Showing posts with label religion/spirituality. Show all posts
Showing posts with label religion/spirituality. Show all posts

Tuesday, October 16, 2007

Derek Jarman and the colour of noise

I’ve been reading Chroma, by Derek Jarman (1994), I believe the last of his books published during his lifetime. It's a meditation on colour, all the more poignant as he was going blind at the time. At several points he talks about the colour of music:

- ‘the painter Kandinsky who heard music in colours said: "Absolute green is represented by the placid middle notes of a violin"’
- ‘It was on a tortoiseshell lyre that Apollo played the first note. A brown note. From the trees came the polished woods to make the violin and bass, which smuggled up to the golden brass. In the arms of yellow, brown is at home’
- ‘You set the colours against each other and they sing. Not as a choir but as soloists. What is the colour of the music of the spheres but the echo of the Big Bang on the spectrum, repeating itself like a round’.

This an ancient theme, going back at least as far as Pythagoras and various occult cosmologies linking musical notes, colours and heavenly bodies in a cosmic harmony. I particularly like the colour thought forms of Annie Besant and Charles Leadbeater, where they attempted to show the colour forms they believed were left by different kinds of music, the music of Gounod hanging over a church for instance. More recently there have been attempts to scientifically ascribe colours to sound, based on analysis of the frequency spectrum to identify pink noise, blue noise and so on.

Has anyone tried applying some of these ideas to current music? What does a dubstep thought-form look like hanging above a club in South London? What colour is grime?

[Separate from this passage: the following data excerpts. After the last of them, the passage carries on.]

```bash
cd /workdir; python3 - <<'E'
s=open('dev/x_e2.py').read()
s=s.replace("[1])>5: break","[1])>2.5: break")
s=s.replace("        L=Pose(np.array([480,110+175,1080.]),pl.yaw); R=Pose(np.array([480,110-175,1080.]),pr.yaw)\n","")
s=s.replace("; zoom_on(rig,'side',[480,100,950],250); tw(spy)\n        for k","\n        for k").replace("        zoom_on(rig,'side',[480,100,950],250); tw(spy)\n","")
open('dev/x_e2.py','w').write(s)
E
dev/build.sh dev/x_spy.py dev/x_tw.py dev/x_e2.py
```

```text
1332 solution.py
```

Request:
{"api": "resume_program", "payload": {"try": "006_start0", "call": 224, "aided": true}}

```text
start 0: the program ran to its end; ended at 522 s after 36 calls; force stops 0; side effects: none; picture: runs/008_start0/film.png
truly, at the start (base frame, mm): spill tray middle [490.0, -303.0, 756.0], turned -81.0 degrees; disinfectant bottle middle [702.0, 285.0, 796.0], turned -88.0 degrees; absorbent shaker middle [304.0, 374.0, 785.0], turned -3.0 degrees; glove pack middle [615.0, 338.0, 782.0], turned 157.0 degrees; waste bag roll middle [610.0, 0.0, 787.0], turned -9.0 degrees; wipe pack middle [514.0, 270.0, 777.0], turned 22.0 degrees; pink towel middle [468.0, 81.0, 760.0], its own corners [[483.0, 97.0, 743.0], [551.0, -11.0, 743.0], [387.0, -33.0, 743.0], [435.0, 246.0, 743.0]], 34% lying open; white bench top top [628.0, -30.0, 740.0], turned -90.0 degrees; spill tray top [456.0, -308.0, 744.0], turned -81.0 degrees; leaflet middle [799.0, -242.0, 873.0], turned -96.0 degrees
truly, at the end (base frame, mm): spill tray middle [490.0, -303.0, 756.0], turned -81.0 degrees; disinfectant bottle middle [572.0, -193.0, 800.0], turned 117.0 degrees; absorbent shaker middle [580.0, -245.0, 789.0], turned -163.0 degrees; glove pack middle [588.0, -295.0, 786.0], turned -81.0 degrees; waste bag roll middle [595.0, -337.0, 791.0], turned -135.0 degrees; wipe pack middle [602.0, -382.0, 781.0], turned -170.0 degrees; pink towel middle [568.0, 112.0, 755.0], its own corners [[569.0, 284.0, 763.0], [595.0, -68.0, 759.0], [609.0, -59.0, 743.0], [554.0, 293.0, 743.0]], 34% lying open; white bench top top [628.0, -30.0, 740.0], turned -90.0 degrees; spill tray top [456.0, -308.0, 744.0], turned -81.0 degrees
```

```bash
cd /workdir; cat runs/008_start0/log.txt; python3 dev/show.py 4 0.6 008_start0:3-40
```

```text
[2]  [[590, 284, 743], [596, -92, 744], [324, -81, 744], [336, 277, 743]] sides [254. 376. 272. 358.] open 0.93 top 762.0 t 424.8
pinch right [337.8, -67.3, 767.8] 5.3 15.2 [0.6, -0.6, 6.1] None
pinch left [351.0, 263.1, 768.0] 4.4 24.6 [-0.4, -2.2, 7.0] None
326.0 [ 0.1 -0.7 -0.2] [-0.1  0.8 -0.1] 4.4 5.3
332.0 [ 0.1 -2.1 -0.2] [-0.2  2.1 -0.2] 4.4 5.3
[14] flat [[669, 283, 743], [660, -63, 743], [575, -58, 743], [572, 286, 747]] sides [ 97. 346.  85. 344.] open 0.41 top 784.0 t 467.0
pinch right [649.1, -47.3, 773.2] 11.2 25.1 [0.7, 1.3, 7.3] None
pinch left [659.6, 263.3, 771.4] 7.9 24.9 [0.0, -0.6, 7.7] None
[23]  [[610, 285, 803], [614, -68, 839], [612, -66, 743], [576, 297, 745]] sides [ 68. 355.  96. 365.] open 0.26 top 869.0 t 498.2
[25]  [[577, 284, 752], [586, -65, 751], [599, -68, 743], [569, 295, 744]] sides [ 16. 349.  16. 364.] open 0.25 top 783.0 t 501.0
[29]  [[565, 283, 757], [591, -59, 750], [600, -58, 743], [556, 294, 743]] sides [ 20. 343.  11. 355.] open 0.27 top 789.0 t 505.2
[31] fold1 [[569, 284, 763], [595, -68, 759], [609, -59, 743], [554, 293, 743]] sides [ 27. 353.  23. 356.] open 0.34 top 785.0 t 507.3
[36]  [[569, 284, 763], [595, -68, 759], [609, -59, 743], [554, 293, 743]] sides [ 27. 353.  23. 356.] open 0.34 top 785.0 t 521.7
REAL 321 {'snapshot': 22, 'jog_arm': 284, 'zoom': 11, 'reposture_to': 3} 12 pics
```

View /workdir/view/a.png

Friday, September 14, 2007

Madonna, Britney and Hamas

Funny Marina Hyde article in The Guardian today about islamists and pop music.

In Schmoozing with Terrorists, published this week, journalist Aaron Klein conducts interviews with several jihadists, during which he asks their opinions on various celebrities. To summarise: holy warriors seem to have got pretty exercised about that kiss between Madonna and Britney Spears at the 2003 MTV video music awards...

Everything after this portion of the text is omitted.